HOPEWELL, Va. (WRIC) — A Hopewell nurse died of COVID-19 on New Years day, according to her family. The mother of 51-year-old Syvie Robertson is opening up about her daughter’s deadly battle with the virus and her message on just how lethal the virus can be.
Instead of ringing in the new year with family and friends, Robertson was hooked up to a ventilator at Johnston-Willis Hospital when the clock stuck midnight.
Mona Terry, Robertson’s mother, described to 8News how the virus ‘destroyed’ her daughter’s internal organs.
“This COVID ravaged her body,” explained Robertson. “She could not walk, she could not breathe and she knew she was in serious condition. She lived long enough for her kidney’s to fail, her liver to fail and finally her heart to fail.”

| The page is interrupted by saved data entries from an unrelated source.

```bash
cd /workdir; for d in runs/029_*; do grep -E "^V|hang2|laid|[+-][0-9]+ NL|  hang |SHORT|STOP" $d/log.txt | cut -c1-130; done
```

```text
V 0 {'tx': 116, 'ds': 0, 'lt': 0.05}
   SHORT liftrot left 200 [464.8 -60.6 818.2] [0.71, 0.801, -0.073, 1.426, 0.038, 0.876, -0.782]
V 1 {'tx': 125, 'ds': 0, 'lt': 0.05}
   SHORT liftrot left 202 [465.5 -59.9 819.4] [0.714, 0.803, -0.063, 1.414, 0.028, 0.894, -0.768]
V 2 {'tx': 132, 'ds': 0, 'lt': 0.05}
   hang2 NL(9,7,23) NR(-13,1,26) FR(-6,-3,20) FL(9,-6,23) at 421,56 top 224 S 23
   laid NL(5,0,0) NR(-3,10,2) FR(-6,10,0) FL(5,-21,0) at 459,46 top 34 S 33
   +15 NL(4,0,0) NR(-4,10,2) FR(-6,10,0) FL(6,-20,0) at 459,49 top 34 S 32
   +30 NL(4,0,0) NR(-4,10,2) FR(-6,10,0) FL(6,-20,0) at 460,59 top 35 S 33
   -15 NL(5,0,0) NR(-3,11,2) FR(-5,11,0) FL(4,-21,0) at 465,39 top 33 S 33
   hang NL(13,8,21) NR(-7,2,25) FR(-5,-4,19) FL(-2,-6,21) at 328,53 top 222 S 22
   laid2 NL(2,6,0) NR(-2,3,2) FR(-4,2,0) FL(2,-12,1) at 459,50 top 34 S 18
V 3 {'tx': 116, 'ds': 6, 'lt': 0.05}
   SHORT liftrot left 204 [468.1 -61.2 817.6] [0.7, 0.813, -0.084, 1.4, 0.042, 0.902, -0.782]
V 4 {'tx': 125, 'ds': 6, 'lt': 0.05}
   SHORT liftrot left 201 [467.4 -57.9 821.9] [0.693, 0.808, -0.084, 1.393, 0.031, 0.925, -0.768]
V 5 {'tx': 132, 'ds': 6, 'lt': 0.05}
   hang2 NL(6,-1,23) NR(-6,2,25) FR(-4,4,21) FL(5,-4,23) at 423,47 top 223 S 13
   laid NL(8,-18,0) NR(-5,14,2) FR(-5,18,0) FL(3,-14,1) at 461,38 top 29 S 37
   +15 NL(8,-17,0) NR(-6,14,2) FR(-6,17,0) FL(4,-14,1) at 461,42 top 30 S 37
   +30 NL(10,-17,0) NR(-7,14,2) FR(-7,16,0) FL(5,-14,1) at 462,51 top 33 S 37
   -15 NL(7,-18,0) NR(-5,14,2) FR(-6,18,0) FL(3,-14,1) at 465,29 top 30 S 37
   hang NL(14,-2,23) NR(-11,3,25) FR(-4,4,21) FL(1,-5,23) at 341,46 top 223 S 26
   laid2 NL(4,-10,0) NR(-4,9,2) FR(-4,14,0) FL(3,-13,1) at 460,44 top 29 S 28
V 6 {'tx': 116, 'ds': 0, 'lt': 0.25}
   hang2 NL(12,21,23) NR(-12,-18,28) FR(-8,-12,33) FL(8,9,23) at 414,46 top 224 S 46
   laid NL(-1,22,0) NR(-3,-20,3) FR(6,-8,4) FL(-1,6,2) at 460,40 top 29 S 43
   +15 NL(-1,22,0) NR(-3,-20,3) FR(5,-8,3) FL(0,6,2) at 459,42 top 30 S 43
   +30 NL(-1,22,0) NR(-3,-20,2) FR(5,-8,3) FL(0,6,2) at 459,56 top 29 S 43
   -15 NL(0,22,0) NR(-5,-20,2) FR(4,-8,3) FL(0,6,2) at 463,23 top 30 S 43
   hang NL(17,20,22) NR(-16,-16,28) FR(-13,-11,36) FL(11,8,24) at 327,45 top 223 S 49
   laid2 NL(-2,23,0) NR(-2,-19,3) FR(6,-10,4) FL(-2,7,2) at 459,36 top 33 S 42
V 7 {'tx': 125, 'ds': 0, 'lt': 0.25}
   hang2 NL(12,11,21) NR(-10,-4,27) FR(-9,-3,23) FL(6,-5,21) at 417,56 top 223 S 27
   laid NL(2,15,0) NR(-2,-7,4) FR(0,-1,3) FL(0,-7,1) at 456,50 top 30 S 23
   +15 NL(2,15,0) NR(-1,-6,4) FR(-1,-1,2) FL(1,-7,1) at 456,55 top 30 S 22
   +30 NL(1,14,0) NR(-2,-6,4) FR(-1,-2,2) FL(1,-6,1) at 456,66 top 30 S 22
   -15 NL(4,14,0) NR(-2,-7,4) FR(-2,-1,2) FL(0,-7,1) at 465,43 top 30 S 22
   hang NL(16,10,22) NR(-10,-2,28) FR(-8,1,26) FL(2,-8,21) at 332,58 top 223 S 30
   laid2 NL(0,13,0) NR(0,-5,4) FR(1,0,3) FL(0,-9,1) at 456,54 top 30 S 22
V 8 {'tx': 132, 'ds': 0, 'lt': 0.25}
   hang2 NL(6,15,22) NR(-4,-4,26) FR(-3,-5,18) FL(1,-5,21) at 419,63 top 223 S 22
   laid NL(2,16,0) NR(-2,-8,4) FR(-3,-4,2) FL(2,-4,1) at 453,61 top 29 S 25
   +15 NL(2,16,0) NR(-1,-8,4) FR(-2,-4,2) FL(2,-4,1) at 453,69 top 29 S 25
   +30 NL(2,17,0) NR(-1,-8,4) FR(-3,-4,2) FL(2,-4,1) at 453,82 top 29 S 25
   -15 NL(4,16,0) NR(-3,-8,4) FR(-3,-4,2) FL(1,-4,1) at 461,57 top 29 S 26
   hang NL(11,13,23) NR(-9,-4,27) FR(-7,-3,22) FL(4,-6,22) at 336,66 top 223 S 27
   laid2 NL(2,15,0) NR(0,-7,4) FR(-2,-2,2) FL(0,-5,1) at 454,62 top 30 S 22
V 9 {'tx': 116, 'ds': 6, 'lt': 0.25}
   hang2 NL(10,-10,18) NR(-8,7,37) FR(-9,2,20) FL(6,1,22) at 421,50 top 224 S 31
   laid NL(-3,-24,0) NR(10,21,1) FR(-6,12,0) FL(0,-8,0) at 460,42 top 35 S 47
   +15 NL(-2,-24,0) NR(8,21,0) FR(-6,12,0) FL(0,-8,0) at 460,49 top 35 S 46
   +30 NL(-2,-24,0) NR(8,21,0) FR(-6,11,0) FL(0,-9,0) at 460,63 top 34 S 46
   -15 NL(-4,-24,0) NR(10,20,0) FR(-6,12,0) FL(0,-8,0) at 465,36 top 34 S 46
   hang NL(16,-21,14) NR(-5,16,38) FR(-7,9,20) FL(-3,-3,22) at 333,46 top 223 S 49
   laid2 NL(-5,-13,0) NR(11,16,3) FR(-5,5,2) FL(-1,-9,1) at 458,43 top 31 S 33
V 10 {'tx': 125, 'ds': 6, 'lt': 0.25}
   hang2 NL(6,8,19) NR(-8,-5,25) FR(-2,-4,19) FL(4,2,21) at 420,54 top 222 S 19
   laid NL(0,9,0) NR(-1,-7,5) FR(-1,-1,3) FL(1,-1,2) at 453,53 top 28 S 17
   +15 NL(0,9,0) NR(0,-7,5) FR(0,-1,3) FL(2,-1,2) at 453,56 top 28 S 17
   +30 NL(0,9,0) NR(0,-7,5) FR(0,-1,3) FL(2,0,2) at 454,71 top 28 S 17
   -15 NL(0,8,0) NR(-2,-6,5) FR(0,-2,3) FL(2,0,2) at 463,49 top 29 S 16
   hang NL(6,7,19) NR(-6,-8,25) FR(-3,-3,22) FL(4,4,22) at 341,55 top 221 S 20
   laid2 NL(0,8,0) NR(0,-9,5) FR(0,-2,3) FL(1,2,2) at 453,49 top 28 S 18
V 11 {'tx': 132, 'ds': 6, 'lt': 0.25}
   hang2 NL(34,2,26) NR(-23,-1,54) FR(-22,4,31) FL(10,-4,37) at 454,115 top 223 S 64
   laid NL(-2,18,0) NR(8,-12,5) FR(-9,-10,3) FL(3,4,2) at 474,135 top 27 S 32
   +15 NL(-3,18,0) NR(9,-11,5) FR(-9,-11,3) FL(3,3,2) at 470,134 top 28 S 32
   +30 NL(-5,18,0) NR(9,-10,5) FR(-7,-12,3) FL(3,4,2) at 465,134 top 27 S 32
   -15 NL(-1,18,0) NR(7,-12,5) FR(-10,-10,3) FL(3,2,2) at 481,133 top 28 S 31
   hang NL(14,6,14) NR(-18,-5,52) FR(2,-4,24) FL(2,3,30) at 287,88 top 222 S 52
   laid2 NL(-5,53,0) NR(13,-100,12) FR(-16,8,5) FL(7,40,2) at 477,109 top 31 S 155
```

On January 1, 2021, just one hour into the new year, Robertson’s body gave out and she was pronounced deceased at 1:00 a.m. She leaves behind three children.
Terry says that her daughter was ‘absolutely terrified’ of the virus and her fear intensified when she was assigned to the COVID-19 ward at a long-term care facility in Hopewell, back in July.
“She was frightened of COVID,” said Terry. “The day they assigned her, she called me and said mom I am so scared and my words to her were to quit that job. Go home and sit down for a while until we get a vaccine.”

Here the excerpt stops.